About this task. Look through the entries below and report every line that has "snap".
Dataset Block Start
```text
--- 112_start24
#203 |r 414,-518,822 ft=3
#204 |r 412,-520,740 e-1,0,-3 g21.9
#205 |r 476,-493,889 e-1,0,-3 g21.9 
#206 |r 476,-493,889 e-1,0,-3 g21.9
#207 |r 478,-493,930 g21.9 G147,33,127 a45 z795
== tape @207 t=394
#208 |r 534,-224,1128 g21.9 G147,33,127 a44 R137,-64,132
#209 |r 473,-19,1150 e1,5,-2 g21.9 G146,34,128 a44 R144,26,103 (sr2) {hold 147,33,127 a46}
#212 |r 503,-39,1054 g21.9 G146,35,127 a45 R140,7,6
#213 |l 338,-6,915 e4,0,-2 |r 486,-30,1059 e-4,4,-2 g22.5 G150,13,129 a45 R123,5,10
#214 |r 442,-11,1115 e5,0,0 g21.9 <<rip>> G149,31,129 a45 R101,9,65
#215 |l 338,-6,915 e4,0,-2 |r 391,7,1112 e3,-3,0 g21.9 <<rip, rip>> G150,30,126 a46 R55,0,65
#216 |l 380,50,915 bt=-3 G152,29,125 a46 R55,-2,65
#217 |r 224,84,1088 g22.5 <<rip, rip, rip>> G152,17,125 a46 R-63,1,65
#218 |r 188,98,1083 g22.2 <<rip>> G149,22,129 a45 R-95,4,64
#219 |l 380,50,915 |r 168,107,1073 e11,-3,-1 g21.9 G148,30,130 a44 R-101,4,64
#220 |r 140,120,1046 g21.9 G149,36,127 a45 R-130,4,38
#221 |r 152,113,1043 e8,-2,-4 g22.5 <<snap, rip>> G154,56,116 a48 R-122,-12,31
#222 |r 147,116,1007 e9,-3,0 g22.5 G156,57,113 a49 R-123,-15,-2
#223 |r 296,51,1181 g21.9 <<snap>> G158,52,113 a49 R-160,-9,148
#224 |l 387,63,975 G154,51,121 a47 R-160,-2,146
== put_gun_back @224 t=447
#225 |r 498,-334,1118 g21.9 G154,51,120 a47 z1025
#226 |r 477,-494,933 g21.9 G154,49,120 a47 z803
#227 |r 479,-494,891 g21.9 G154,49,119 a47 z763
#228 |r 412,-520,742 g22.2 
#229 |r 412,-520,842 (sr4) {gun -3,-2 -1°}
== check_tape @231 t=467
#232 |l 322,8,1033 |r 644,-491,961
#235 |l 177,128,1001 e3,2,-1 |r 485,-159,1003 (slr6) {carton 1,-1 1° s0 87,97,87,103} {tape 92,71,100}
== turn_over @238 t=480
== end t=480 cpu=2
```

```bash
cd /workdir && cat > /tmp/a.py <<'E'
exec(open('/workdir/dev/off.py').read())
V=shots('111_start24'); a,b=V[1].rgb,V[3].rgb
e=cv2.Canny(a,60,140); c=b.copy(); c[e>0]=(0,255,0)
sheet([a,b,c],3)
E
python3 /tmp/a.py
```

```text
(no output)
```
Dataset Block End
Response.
#221 |r 152,113,1043 e8,-2,-4 g22.5 <<snap, rip>> G154,56,116 a48 R-122,-12,31
#223 |r 296,51,1181 g21.9 <<snap>> G158,52,113 a49 R-160,-9,148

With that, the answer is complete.